Does this coffee drinking somehow point to a form of unruly benevolence bordering on socialism that the knee sock wearers& tea drinkers are so suspicious of? Does latte sipping encourage riotous behavior?

Years ago, someone remarked rather disdainfully,” Who are all those people sitting around drinking espresso?” “Haven’t they got something better to do?” This coincided when more and more shopkeepers started to display their wares spilling out on the footpaths. They were truly revolutionary times. Local councils were at their wits end trying to figure out the laws governing the public use of footpaths versus shopkeepers trying to make a quid. At first, only moderate and narrow bits of footpaths were allowed to occupy merchant’s wares.
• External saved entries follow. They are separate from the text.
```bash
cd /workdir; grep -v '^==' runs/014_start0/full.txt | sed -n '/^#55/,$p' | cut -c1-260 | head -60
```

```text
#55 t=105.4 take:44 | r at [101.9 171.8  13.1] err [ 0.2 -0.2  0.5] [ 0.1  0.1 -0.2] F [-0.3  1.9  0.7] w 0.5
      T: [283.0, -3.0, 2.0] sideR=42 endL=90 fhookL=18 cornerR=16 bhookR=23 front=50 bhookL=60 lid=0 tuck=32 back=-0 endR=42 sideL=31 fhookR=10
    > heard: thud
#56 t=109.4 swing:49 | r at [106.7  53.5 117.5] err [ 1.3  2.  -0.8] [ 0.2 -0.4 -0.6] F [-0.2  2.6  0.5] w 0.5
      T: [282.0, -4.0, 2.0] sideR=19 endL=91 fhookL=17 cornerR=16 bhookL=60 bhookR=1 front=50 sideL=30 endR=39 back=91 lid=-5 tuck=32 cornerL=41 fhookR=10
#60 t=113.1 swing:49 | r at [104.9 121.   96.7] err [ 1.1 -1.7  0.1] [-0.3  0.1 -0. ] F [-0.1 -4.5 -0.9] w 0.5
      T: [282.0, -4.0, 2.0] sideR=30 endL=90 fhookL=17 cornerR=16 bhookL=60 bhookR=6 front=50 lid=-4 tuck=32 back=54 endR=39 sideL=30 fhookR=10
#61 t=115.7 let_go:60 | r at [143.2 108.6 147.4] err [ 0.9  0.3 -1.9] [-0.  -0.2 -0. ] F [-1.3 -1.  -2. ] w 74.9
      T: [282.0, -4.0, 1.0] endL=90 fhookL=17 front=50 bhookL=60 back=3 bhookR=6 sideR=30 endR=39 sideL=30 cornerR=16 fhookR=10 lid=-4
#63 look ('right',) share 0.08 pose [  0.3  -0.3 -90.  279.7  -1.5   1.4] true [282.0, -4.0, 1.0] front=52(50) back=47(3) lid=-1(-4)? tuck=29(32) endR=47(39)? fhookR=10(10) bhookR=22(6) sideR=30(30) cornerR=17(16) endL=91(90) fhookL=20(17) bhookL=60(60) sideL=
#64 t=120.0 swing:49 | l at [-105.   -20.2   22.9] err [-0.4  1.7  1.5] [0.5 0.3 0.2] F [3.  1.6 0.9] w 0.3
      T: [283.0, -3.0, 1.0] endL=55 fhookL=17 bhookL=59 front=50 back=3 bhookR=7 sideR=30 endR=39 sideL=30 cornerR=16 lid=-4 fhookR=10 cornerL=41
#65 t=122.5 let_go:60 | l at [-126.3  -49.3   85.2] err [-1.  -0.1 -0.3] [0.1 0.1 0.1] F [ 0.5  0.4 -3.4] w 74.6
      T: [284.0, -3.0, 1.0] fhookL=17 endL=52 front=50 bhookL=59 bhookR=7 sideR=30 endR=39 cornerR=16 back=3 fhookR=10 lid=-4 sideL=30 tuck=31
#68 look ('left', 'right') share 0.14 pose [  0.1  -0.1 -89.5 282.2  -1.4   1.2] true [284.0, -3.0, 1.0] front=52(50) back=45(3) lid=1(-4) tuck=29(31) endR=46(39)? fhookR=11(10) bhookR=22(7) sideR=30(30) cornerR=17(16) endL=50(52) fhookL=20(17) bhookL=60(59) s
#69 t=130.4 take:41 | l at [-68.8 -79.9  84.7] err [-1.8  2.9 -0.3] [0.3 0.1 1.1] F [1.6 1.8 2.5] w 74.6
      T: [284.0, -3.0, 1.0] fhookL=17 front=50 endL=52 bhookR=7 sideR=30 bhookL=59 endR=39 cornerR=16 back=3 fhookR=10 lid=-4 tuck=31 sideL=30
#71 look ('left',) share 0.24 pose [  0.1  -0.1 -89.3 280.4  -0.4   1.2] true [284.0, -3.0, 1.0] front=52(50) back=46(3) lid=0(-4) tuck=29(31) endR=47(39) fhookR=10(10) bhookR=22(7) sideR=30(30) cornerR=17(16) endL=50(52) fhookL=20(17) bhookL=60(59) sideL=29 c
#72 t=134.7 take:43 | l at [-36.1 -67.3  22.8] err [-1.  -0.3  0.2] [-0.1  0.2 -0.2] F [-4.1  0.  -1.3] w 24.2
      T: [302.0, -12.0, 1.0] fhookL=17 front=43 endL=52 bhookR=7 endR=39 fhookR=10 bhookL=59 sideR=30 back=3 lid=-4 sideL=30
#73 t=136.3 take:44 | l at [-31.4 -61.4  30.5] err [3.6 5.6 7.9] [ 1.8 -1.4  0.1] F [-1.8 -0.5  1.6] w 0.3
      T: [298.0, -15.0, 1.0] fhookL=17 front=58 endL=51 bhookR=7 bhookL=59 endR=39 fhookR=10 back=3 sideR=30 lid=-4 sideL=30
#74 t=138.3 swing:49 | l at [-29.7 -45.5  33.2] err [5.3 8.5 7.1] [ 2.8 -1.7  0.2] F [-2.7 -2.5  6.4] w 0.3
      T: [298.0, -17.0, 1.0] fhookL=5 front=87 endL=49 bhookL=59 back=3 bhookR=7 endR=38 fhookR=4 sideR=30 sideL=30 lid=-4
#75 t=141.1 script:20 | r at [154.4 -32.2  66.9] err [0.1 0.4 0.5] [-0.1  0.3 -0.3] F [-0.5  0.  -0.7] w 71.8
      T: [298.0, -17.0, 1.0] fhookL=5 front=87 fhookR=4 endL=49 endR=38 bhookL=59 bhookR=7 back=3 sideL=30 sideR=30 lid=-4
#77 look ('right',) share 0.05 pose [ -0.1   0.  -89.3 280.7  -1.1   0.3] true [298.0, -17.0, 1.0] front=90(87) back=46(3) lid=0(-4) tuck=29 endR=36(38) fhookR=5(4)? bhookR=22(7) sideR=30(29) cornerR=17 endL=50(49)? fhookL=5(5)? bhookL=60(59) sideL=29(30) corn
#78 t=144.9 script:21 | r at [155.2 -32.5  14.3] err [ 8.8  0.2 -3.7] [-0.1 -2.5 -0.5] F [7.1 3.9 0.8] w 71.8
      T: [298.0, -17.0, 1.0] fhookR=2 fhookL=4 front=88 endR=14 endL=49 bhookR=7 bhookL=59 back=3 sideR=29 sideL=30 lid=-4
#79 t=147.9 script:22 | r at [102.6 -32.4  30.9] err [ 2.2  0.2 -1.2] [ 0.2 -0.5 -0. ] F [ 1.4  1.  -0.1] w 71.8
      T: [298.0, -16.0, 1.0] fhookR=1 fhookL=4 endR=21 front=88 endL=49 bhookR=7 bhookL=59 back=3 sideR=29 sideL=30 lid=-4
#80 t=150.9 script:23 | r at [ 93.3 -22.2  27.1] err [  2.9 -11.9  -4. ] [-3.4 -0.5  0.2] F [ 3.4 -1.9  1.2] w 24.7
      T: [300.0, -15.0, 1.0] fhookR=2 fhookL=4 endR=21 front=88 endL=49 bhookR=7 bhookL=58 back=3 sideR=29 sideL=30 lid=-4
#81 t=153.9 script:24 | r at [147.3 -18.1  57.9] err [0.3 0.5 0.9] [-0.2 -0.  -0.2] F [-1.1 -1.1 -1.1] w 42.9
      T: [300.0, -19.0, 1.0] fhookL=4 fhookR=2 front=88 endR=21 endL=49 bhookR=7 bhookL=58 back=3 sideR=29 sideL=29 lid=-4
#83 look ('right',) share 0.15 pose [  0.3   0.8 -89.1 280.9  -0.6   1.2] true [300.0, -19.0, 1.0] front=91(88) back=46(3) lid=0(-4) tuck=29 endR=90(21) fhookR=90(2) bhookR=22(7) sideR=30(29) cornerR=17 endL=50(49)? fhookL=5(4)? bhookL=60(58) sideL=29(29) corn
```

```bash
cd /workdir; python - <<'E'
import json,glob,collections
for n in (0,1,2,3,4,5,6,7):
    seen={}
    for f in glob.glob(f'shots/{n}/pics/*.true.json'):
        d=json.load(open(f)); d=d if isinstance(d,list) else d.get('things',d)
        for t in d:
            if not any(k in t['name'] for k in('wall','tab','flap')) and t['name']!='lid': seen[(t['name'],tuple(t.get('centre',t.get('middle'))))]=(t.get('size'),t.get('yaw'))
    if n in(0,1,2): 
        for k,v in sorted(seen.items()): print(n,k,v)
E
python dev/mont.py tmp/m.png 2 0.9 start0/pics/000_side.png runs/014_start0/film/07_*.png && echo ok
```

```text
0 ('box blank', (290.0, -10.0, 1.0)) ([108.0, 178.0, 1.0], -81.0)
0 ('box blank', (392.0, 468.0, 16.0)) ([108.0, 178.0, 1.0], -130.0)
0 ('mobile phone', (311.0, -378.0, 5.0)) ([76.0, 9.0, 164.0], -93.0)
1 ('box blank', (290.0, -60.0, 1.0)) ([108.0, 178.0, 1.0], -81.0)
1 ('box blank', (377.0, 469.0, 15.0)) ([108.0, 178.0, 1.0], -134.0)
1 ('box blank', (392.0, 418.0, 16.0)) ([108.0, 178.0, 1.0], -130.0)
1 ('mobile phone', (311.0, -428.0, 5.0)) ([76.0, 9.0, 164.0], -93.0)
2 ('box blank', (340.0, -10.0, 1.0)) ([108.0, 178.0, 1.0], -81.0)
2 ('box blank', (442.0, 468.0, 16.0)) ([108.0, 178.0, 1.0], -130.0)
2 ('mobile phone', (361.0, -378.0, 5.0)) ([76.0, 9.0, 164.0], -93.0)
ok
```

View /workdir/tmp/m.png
When this did not cause any breakdown of society or rioting pedestrians, more of the footpaths were given over to boxes of tomatoes, buckets of flowers and even hardware, including stepladders, wheel barrows. And so, the coffee drinking on the footpath was born.
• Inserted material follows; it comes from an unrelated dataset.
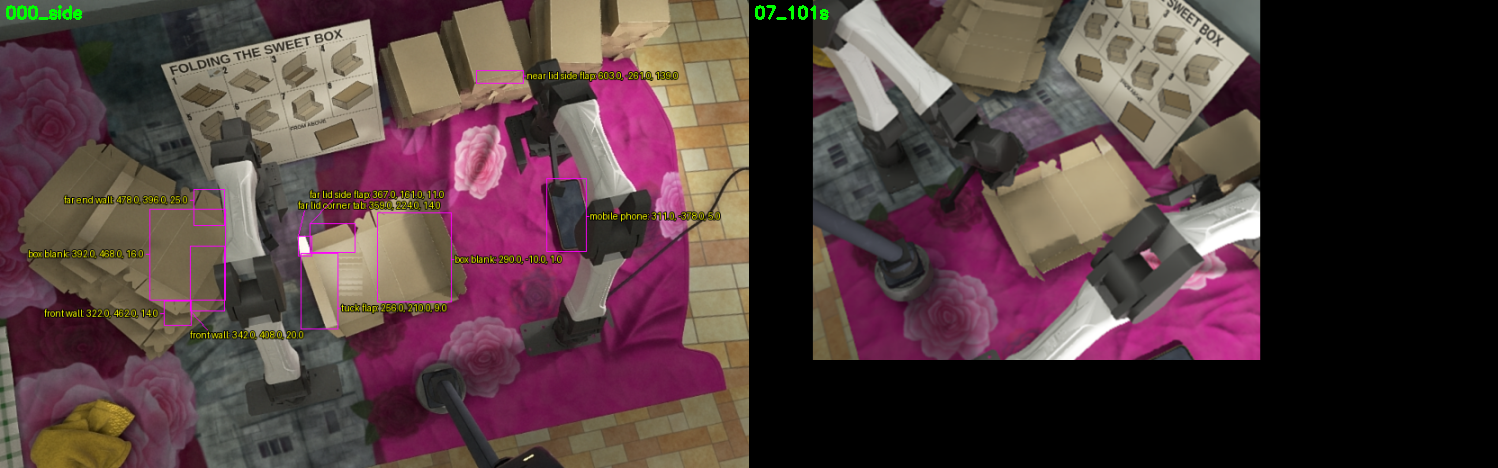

These were also the times when dogs were still allowed to generously deposit their wares on the footpaths as well. It wasn’t uncommon to see brown foot-marks leading to the news agency on a Saturday morning.

Ah, they were such easy going times. Tolerance and community sharing and caring were still the norm.

Those walks to the news agency combined with the Vietnamese croissant shop are becoming a thing of the past. The piles of papers spilling out from News agency are becoming thinner. Instead, the tapping on our laptops in the solitary confinement of our home office are becoming the norm, and sadly without those flakey croissants.

But, the one thing that is not getting less and much to the chagrin of many still, is our relentless latte sipping. History tells us that this humble bean’s first entry into Australia were with those brave Afghans that helped Australia establish its first overland telegraphy between Adelaide and Darwin back in 1870’s. Ah, how they coped with heat and dust, the dark brew giving sustenance in the void of the outback desert.

It remains for historian to fill in the puzzle how this beverage got lost and how tea sipping became the norm. Alright, I concede that the vile habit of ‘Instant Coffee’ ingratiated itself just after the war. Real coffee was lost and when it reappeared it would be seen as something related to sub-ordinance or the opposite, subservience.  Communism was hinted at during the Menzies period, and to be feared. But soon after, the Reffos from the Balkans and Hungary were, reintroducing it, disturbing the peace of afternoons with tea and the munching of lovely 1916 invention of the SAOs during Bingo.

Here and there in Sydney’s underworld regions of inner-west and Palmer Street the coffee drinking became more and more brazen. Now, some sixty years later, coffee has become mainstream. Yet, pockets of resistance are still around. We must remain vigilant.

Resist the shout; stand up ever proud; “we are the Latte sippers.”